Elizabeth set her alarm for four-thirty. It would be light enough by the time she got to Silverado Canyon to see the cabin. She got dressed and tip-toed to the garage. As she drove she thought about Tony, not in his right mind. Perhaps he even had a weapon.

But she couldn’t stop now. The police had not found Amy. She’d left enough in the hands of others. Amy was her responsibility, and she was taking charge.

  She put the map she had folded down to the three obscure roads across the steering wheel, studying it, hoping another vision would come to her.
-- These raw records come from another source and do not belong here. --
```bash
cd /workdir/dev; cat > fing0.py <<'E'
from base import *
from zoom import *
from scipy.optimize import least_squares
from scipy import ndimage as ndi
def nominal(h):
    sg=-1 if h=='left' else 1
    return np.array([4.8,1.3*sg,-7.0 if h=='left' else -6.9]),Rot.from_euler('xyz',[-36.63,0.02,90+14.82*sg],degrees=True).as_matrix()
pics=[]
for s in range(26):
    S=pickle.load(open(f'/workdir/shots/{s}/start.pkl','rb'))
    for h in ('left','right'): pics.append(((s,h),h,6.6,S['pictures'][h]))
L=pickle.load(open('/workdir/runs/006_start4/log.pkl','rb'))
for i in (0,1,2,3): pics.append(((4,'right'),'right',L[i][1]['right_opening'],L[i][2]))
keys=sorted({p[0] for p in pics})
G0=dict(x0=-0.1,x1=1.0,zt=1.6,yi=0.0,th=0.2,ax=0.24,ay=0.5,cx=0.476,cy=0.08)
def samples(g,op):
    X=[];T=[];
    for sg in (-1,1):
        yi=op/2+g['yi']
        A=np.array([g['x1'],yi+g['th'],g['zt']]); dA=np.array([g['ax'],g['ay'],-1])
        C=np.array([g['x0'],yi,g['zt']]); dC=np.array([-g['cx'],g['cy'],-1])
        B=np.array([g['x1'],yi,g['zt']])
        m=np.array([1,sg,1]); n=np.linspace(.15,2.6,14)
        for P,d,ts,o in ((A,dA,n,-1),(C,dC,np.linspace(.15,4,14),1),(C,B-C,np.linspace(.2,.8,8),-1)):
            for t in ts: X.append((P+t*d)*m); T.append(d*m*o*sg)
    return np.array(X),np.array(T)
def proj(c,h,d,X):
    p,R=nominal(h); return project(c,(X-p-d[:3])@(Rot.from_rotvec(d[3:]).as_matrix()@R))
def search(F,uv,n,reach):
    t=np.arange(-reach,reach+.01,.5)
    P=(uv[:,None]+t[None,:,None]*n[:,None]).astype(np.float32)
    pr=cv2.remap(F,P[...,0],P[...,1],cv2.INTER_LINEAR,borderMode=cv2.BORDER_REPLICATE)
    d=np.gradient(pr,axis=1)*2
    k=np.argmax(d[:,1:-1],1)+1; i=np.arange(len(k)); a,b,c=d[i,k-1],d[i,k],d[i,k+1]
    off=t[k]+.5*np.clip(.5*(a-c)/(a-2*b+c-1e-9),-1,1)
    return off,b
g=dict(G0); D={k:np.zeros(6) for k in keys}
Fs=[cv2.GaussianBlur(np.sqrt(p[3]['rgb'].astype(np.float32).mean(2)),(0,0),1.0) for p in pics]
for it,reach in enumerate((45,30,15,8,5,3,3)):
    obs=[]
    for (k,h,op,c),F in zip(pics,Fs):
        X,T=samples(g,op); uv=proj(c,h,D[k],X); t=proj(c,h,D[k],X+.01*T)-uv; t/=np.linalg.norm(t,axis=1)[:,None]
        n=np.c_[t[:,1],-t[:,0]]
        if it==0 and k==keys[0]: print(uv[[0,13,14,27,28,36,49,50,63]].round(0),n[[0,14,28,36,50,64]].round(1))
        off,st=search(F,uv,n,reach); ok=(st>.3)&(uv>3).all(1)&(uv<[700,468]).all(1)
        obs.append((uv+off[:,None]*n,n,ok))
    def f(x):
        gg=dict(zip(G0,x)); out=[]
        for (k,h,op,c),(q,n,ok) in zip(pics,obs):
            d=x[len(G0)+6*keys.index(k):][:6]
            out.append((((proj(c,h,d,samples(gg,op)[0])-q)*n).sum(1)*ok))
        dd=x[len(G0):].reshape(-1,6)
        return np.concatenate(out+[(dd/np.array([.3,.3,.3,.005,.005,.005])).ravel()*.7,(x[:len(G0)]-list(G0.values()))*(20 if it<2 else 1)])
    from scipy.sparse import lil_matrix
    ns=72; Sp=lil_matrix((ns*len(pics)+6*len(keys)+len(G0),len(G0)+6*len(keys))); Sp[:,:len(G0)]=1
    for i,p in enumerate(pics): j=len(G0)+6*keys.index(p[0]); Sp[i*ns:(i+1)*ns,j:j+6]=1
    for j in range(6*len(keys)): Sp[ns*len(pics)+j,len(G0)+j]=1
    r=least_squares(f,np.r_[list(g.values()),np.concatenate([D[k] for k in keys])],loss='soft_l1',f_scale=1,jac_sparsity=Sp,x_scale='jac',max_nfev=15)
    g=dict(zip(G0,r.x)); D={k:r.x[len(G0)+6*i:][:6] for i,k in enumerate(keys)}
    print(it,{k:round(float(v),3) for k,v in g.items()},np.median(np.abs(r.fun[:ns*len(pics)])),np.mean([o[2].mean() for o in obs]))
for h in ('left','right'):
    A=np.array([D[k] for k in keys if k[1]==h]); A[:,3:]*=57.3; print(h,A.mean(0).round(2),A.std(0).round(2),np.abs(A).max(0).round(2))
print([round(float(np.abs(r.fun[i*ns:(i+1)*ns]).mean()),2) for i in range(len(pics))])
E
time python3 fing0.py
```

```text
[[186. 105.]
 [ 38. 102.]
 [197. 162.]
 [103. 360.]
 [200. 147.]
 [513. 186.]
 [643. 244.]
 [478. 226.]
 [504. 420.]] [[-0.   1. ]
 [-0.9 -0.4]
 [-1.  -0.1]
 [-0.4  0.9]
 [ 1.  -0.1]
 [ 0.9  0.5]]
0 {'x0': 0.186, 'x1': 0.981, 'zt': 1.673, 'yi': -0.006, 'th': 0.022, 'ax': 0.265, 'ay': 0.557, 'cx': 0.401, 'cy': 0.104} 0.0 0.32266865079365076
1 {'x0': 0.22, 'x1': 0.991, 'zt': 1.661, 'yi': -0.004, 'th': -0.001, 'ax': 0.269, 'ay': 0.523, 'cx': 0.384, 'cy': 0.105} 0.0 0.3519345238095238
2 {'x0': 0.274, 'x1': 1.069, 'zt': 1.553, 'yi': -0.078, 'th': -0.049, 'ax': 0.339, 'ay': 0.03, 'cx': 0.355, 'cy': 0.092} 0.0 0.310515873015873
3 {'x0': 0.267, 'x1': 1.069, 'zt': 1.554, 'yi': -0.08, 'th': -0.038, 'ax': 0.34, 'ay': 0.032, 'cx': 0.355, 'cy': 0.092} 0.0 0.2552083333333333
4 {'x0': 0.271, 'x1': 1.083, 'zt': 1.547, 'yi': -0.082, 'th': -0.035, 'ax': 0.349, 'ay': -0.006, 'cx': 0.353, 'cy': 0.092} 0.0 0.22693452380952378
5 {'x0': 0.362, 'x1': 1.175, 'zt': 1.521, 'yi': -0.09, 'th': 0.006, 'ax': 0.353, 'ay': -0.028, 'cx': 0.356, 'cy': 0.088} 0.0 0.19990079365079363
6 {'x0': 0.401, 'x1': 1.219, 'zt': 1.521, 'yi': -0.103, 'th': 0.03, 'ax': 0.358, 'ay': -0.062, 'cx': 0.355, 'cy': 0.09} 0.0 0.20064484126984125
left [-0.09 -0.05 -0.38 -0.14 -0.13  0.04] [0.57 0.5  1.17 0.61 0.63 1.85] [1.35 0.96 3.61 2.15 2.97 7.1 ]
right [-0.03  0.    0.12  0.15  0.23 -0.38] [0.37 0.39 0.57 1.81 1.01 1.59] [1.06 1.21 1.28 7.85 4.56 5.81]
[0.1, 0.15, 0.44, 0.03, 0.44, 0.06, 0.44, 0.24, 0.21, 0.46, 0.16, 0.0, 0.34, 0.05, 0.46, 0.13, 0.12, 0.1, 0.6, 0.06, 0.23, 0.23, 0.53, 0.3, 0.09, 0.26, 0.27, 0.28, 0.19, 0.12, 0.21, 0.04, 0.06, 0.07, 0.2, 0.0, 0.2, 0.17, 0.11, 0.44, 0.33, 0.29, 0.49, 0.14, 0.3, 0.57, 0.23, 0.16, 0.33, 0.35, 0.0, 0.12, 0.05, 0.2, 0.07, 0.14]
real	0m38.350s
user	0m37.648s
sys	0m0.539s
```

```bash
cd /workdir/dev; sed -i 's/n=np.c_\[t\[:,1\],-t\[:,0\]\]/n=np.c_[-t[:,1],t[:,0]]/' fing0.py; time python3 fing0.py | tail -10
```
But it did not, and before long she was at the Silverado Canyon turn off.

  All three of the roads were far up in the foothills of the mountains. Elizabeth drove through the winding sleeping village of Silverado Canyon, as day dawned, fresh and beautiful. But Elizabeth had no mind for nature now. She
knew
she was close to Amy.

  Finally she came to the first road and turned onto it, driving over un-drivable terrain. “This is a road?”

  There was nothing but thick vegetation on both sides of the road and not the slightest hint of any sort of building anywhere. The terrain did not look right either, it was too flat. But Elizabeth followed the bumpy ruts until they became indiscernible and finally were completely grown over.